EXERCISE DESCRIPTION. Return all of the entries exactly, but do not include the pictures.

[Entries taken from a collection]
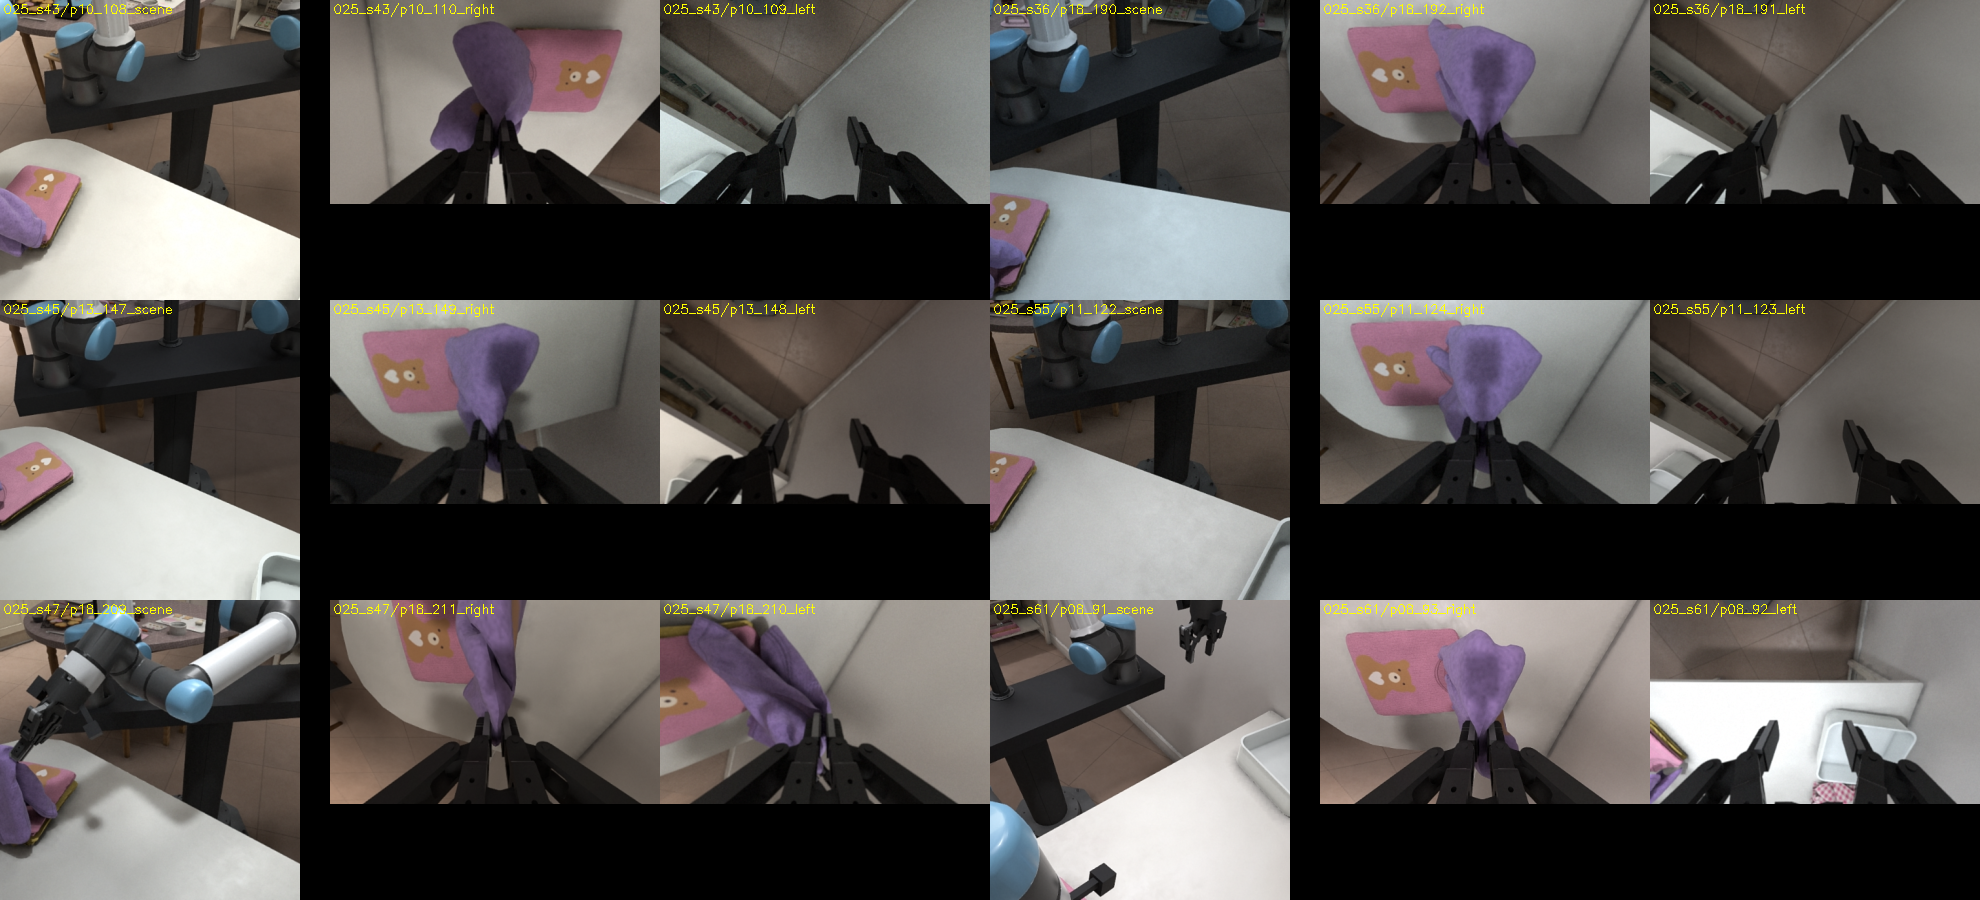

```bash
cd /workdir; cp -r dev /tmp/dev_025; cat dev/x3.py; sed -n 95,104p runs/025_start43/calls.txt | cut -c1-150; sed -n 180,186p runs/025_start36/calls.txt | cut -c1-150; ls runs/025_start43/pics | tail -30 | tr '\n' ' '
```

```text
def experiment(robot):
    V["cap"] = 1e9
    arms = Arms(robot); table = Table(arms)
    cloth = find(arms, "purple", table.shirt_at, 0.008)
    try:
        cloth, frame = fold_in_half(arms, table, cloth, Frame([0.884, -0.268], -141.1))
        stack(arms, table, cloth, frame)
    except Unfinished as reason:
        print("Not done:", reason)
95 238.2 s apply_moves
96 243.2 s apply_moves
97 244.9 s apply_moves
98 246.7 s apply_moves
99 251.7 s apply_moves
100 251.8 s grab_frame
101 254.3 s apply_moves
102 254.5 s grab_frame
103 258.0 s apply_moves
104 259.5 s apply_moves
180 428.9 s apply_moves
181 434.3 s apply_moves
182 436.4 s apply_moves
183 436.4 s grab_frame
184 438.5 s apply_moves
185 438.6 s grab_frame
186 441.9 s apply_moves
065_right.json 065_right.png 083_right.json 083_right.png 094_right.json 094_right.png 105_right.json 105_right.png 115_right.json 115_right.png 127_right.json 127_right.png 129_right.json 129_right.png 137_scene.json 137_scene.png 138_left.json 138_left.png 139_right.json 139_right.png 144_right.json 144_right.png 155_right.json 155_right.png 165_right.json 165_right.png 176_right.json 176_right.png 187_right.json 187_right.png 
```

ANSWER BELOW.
```bash
cd /workdir; cp -r dev /tmp/dev_025; cat dev/x3.py; sed -n 95,104p runs/025_start43/calls.txt | cut -c1-150; sed -n 180,186p runs/025_start36/calls.txt | cut -c1-150; ls runs/025_start43/pics | tail -30 | tr '\n' ' '
```

```text
def experiment(robot):
    V["cap"] = 1e9
    arms = Arms(robot); table = Table(arms)
    cloth = find(arms, "purple", table.shirt_at, 0.008)
    try:
        cloth, frame = fold_in_half(arms, table, cloth, Frame([0.884, -0.268], -141.1))
        stack(arms, table, cloth, frame)
    except Unfinished as reason:
        print("Not done:", reason)
95 238.2 s apply_moves
96 243.2 s apply_moves
97 244.9 s apply_moves
98 246.7 s apply_moves
99 251.7 s apply_moves
100 251.8 s grab_frame
101 254.3 s apply_moves
102 254.5 s grab_frame
103 258.0 s apply_moves
104 259.5 s apply_moves
180 428.9 s apply_moves
181 434.3 s apply_moves
182 436.4 s apply_moves
183 436.4 s grab_frame
184 438.5 s apply_moves
185 438.6 s grab_frame
186 441.9 s apply_moves
065_right.json 065_right.png 083_right.json 083_right.png 094_right.json 094_right.png 105_right.json 105_right.png 115_right.json 115_right.png 127_right.json 127_right.png 129_right.json 129_right.png 137_scene.json 137_scene.png 138_left.json 138_left.png 139_right.json 139_right.png 144_right.json 144_right.png 155_right.json 155_right.png 165_right.json 165_right.png 176_right.json 176_right.png 187_right.json 187_right.png 
```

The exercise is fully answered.